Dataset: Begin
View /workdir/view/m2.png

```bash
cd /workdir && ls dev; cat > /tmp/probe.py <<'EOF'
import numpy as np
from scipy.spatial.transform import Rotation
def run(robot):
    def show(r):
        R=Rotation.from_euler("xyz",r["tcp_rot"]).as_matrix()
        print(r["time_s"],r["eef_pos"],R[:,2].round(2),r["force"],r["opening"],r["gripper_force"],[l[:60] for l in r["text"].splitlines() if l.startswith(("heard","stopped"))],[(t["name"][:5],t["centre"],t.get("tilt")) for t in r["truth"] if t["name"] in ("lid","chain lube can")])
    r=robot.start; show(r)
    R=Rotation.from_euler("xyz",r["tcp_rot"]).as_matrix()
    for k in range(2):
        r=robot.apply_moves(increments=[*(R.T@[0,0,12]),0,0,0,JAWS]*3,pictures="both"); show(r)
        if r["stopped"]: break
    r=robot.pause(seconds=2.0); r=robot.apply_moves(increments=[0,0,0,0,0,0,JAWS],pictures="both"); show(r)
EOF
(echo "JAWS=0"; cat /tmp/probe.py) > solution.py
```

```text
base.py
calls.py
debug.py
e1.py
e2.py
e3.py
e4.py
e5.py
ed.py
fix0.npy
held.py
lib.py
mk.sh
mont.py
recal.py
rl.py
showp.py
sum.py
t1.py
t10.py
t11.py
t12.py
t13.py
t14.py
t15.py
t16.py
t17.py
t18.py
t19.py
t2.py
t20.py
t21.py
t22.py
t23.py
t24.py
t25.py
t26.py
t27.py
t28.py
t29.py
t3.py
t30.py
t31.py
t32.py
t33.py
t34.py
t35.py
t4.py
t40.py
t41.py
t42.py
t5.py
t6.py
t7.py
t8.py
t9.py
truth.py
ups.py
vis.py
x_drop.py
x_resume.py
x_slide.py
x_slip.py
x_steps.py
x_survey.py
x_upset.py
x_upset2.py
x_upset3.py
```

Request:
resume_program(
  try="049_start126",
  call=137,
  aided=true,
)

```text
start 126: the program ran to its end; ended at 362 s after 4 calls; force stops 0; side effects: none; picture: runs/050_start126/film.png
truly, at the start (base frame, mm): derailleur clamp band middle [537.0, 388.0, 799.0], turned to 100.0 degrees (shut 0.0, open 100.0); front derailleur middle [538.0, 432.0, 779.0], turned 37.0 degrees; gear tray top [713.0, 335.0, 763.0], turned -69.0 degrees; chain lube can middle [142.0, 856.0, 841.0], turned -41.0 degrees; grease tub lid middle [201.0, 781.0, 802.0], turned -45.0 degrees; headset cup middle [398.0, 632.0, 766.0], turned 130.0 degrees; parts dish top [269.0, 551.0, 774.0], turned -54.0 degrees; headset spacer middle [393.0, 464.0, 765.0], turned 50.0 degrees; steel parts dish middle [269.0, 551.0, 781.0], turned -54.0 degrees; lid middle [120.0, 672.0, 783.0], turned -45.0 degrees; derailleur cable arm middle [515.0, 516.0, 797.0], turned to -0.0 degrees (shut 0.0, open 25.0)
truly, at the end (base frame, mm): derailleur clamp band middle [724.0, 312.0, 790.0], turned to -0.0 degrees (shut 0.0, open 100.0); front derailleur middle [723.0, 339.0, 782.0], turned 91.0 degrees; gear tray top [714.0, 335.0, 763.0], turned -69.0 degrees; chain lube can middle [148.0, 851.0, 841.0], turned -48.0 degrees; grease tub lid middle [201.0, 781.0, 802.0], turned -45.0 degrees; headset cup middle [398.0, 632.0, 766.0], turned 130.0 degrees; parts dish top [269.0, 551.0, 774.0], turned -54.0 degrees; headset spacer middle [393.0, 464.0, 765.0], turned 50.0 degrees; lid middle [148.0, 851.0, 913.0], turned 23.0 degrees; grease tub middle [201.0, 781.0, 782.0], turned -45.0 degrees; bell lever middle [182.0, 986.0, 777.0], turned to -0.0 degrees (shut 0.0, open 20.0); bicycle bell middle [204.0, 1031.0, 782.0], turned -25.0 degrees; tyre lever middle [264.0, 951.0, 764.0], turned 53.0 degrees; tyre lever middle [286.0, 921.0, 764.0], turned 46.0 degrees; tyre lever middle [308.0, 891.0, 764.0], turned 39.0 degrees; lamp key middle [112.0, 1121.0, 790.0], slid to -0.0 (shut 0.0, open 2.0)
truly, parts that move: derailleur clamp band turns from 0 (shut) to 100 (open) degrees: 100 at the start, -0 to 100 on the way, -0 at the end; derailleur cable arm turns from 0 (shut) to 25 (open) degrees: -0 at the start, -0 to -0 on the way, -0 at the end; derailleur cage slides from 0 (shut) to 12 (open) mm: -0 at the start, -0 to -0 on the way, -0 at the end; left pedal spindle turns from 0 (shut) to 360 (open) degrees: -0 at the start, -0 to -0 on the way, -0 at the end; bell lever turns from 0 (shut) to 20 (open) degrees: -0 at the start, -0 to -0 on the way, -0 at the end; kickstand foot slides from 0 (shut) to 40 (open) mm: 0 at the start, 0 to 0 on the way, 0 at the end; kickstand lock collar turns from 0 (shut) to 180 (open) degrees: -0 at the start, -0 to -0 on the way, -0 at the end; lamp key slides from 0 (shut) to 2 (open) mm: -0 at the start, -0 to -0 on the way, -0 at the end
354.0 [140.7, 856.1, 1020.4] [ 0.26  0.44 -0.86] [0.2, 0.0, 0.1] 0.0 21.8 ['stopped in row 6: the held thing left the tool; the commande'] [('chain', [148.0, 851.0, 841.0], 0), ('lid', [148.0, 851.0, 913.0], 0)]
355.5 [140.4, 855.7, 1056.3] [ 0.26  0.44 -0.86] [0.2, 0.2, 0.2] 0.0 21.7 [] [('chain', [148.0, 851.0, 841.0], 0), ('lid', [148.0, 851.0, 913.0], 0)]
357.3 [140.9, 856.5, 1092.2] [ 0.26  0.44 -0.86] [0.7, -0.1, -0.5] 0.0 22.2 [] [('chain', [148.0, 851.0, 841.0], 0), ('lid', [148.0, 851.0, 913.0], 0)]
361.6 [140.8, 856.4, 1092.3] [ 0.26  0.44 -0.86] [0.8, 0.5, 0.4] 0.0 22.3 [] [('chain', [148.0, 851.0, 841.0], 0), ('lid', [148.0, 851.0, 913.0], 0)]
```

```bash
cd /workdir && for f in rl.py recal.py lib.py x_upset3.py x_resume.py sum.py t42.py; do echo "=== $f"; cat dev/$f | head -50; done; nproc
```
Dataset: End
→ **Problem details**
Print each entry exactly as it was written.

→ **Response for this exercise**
View /workdir/view/m2.png

```bash
cd /workdir && ls dev; cat > /tmp/probe.py <<'EOF'
import numpy as np
from scipy.spatial.transform import Rotation
def run(robot):
    def show(r):
        R=Rotation.from_euler("xyz",r["tcp_rot"]).as_matrix()
        print(r["time_s"],r["eef_pos"],R[:,2].round(2),r["force"],r["opening"],r["gripper_force"],[l[:60] for l in r["text"].splitlines() if l.startswith(("heard","stopped"))],[(t["name"][:5],t["centre"],t.get("tilt")) for t in r["truth"] if t["name"] in ("lid","chain lube can")])
    r=robot.start; show(r)
    R=Rotation.from_euler("xyz",r["tcp_rot"]).as_matrix()
    for k in range(2):
        r=robot.apply_moves(increments=[*(R.T@[0,0,12]),0,0,0,JAWS]*3,pictures="both"); show(r)
        if r["stopped"]: break
    r=robot.pause(seconds=2.0); r=robot.apply_moves(increments=[0,0,0,0,0,0,JAWS],pictures="both"); show(r)
EOF
(echo "JAWS=0"; cat /tmp/probe.py) > solution.py
```

```text
base.py
calls.py
debug.py
e1.py
e2.py
e3.py
e4.py
e5.py
ed.py
fix0.npy
held.py
lib.py
mk.sh
mont.py
recal.py
rl.py
showp.py
sum.py
t1.py
t10.py
t11.py
t12.py
t13.py
t14.py
t15.py
t16.py
t17.py
t18.py
t19.py
t2.py
t20.py
t21.py
t22.py
t23.py
t24.py
t25.py
t26.py
t27.py
t28.py
t29.py
t3.py
t30.py
t31.py
t32.py
t33.py
t34.py
t35.py
t4.py
t40.py
t41.py
t42.py
t5.py
t6.py
t7.py
t8.py
t9.py
truth.py
ups.py
vis.py
x_drop.py
x_resume.py
x_slide.py
x_slip.py
x_steps.py
x_survey.py
x_upset.py
x_upset2.py
x_upset3.py
```

Request:
resume_program(
  try="049_start126",
  call=137,
  aided=true,
)

```text
start 126: the program ran to its end; ended at 362 s after 4 calls; force stops 0; side effects: none; picture: runs/050_start126/film.png
truly, at the start (base frame, mm): derailleur clamp band middle [537.0, 388.0, 799.0], turned to 100.0 degrees (shut 0.0, open 100.0); front derailleur middle [538.0, 432.0, 779.0], turned 37.0 degrees; gear tray top [713.0, 335.0, 763.0], turned -69.0 degrees; chain lube can middle [142.0, 856.0, 841.0], turned -41.0 degrees; grease tub lid middle [201.0, 781.0, 802.0], turned -45.0 degrees; headset cup middle [398.0, 632.0, 766.0], turned 130.0 degrees; parts dish top [269.0, 551.0, 774.0], turned -54.0 degrees; headset spacer middle [393.0, 464.0, 765.0], turned 50.0 degrees; steel parts dish middle [269.0, 551.0, 781.0], turned -54.0 degrees; lid middle [120.0, 672.0, 783.0], turned -45.0 degrees; derailleur cable arm middle [515.0, 516.0, 797.0], turned to -0.0 degrees (shut 0.0, open 25.0)
truly, at the end (base frame, mm): derailleur clamp band middle [724.0, 312.0, 790.0], turned to -0.0 degrees (shut 0.0, open 100.0); front derailleur middle [723.0, 339.0, 782.0], turned 91.0 degrees; gear tray top [714.0, 335.0, 763.0], turned -69.0 degrees; chain lube can middle [148.0, 851.0, 841.0], turned -48.0 degrees; grease tub lid middle [201.0, 781.0, 802.0], turned -45.0 degrees; headset cup middle [398.0, 632.0, 766.0], turned 130.0 degrees; parts dish top [269.0, 551.0, 774.0], turned -54.0 degrees; headset spacer middle [393.0, 464.0, 765.0], turned 50.0 degrees; lid middle [148.0, 851.0, 913.0], turned 23.0 degrees; grease tub middle [201.0, 781.0, 782.0], turned -45.0 degrees; bell lever middle [182.0, 986.0, 777.0], turned to -0.0 degrees (shut 0.0, open 20.0); bicycle bell middle [204.0, 1031.0, 782.0], turned -25.0 degrees; tyre lever middle [264.0, 951.0, 764.0], turned 53.0 degrees; tyre lever middle [286.0, 921.0, 764.0], turned 46.0 degrees; tyre lever middle [308.0, 891.0, 764.0], turned 39.0 degrees; lamp key middle [112.0, 1121.0, 790.0], slid to -0.0 (shut 0.0, open 2.0)
truly, parts that move: derailleur clamp band turns from 0 (shut) to 100 (open) degrees: 100 at the start, -0 to 100 on the way, -0 at the end; derailleur cable arm turns from 0 (shut) to 25 (open) degrees: -0 at the start, -0 to -0 on the way, -0 at the end; derailleur cage slides from 0 (shut) to 12 (open) mm: -0 at the start, -0 to -0 on the way, -0 at the end; left pedal spindle turns from 0 (shut) to 360 (open) degrees: -0 at the start, -0 to -0 on the way, -0 at the end; bell lever turns from 0 (shut) to 20 (open) degrees: -0 at the start, -0 to -0 on the way, -0 at the end; kickstand foot slides from 0 (shut) to 40 (open) mm: 0 at the start, 0 to 0 on the way, 0 at the end; kickstand lock collar turns from 0 (shut) to 180 (open) degrees: -0 at the start, -0 to -0 on the way, -0 at the end; lamp key slides from 0 (shut) to 2 (open) mm: -0 at the start, -0 to -0 on the way, -0 at the end
354.0 [140.7, 856.1, 1020.4] [ 0.26  0.44 -0.86] [0.2, 0.0, 0.1] 0.0 21.8 ['stopped in row 6: the held thing left the tool; the commande'] [('chain', [148.0, 851.0, 841.0], 0), ('lid', [148.0, 851.0, 913.0], 0)]
355.5 [140.4, 855.7, 1056.3] [ 0.26  0.44 -0.86] [0.2, 0.2, 0.2] 0.0 21.7 [] [('chain', [148.0, 851.0, 841.0], 0), ('lid', [148.0, 851.0, 913.0], 0)]
357.3 [140.9, 856.5, 1092.2] [ 0.26  0.44 -0.86] [0.7, -0.1, -0.5] 0.0 22.2 [] [('chain', [148.0, 851.0, 841.0], 0), ('lid', [148.0, 851.0, 913.0], 0)]
361.6 [140.8, 856.4, 1092.3] [ 0.26  0.44 -0.86] [0.8, 0.5, 0.4] 0.0 22.3 [] [('chain', [148.0, 851.0, 841.0], 0), ('lid', [148.0, 851.0, 913.0], 0)]
```

```bash
cd /workdir && for f in rl.py recal.py lib.py x_upset3.py x_resume.py sum.py t42.py; do echo "=== $f"; cat dev/$f | head -50; done; nproc
```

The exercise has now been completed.